As the economy tilts treasury priorities toward risk management, technology choices are starting to reflect that. When EADS, the 49.1-billion-euro ($63.7 billion) European aerospace and defense giant, decided on a new treasury system, it selected Calypso, opting for the kind of risk management muscle usually associated with banks.

“Volume-wise, we're like a small bank,” says Andreas Drabert, head of treasury controlling at EADS and sponsor of the selection and implementation project. “A corporate system couldn't quite give us all the capacity and features we need. We have a strong order book and subsequently big currency exposure, mainly to USD and, to a smaller extent, towards GBP.”

Risk management is becoming a focal point for treasuries across industries and company sizes. Treasury technology for cash and liquidity management is mature and unlikely to take quantum leaps forward, but the tools for risk management are “still in their infancy,” notes Joe Siu, director of financial risk management for Chatham Financial in Kennett Square, Pa. “The crisis spurred a lot of innovation around risk management. That will be the exciting growth area for the next decade.”

Within risk management, investment risk is the most developed discipline and currency risk is developing most quickly, Siu notes. Commodity risk is coming on strong, but supply chain risk remains a big challenge. “It's hard to pull data that show how your suppliers and their suppliers are doing,” he says.

Banks, with their huge investment portfolios and their role as derivatives dealers, pioneered quantitative risk modeling and developed sophisticated metrics and reporting around risk. Until recently, that level of detail was considered overkill for nonfinancials, and it still is for most companies.

“I don't think a small or medium-sized industrial company could justify it,” Drabert says. The price for EADS? He says only, “This decision was not primarily driven by cost, but more by the fit to our future requirements.”

Strong growth and the post-2008 economic environment sent EADS searching for a new treasury system in 2009. “We'd had our old systems for 10 years. During this time our business had doubled and we had more subsidiaries using our in-house bank,” Drabert notes. “We needed capacity to keep growing, more tools for risk management and something that could accommodate more regulations that could be coming out of Brussels and Washington.”

EADS put 10 treasury systems vendors on its long list and three finalists got careful consideration before Calypso won.

The decision involved tradeoffs, concedes Claas Kohl, head of middle-office in the treasury controlling team. What Calypso offered for cash management was bank-side, not corporate-side. With the stakes high, EADS and Calypso worked together from 2009 to 2011 to develop a cash management module that would accommodate corporate needs.

“Today, we have sleek and sexy cash management,” Kohl says.

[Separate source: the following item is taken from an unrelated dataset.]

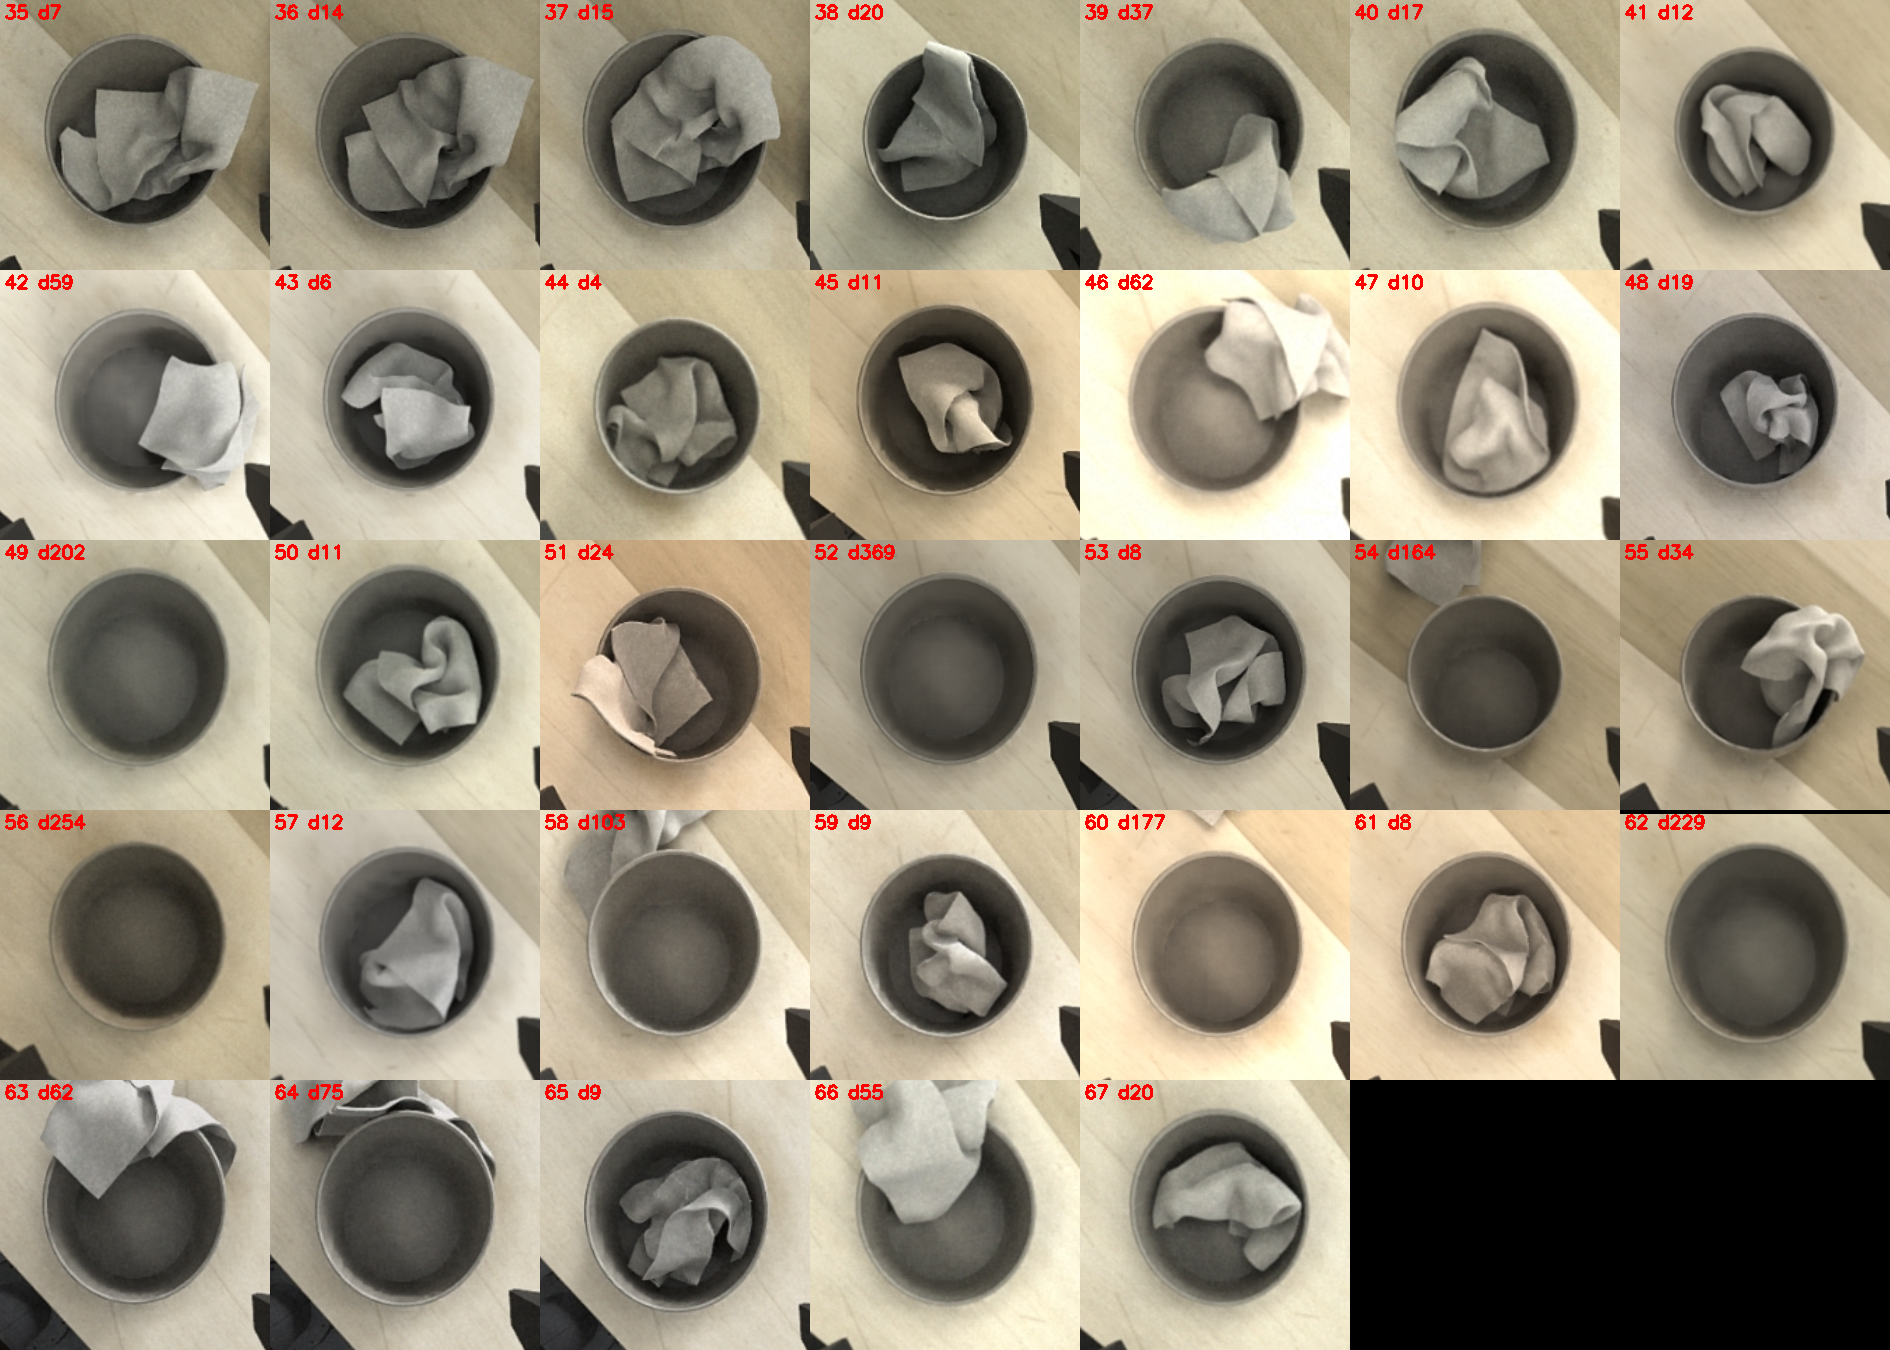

There are other differences between bank and corporations in terms of regulatory risk and how to allocate risk capital. “We looked closely at corporate systems and banking systems,” Kohl says. “The classic corporate systems were very good at cash management but not as strong at risk management. We had to decide which camp we wanted to be in and with whom to close the gap.”

EADS manages big cash—some 15 billion euros of cash, cash equivalents and securities, as of June 30—and through its cash pooling process it consolidates the transactions in the hundreds of bank accounts of almost 200 subsidiaries globally. But the value of top-notch tools is even greater around the company's OTC currency derivatives—$84.1 billion as of June 30—made up primarily of foreign exchange forward contracts. Calypso brings the best tools around trading, confirming and booking those transactions and providing accounting.

Having a bank-like system brings more than operational capacity. “It helps us see how the banks measure us,” Kohl says. “We can negotiate better when we understand how the bank would apply prices to us. We can understand their pricing, anticipate the fees and negotiate down our charges around OTC derivatives.

“Already we get indications that we are getting much closer to observable market prices than the traditional pricing methods based on discounting and used with most corporations,” he says.

In addition to gaining risk management muscle, EADS consolidated a number of different treasury technology platforms it was using onto the Calypso platform, run by company IT inside the EADS firewall. “This is not an activity we'd consider outsourcing,” says Farid Boussatha, head of treasury applications in the treasury controlling team. “We want everything to be internal. That was of key importance to us.”

The high degree of automation, the high volume of activity and the all-in-one-system integration, which was fully implemented in 2012, are paying off in efficiency. “It has definitely increased the speed of our cash management and cash-pooling process,” Boussatha says. “The import of bank account statements, their processing in the system and the subsequent distribution of the related internal account statements to the subsidiaries against a tough cut-off time, which used to take one hour and 50 minutes, now only takes 15 minutes.”

Furthermore, “the hedge effectiveness testing around our interest rate derivative portfolio, including the accounting entries, is now highly automated and working well,” Boussatha says, “in particular when compared to our old process that required unfortunately also manual steps.”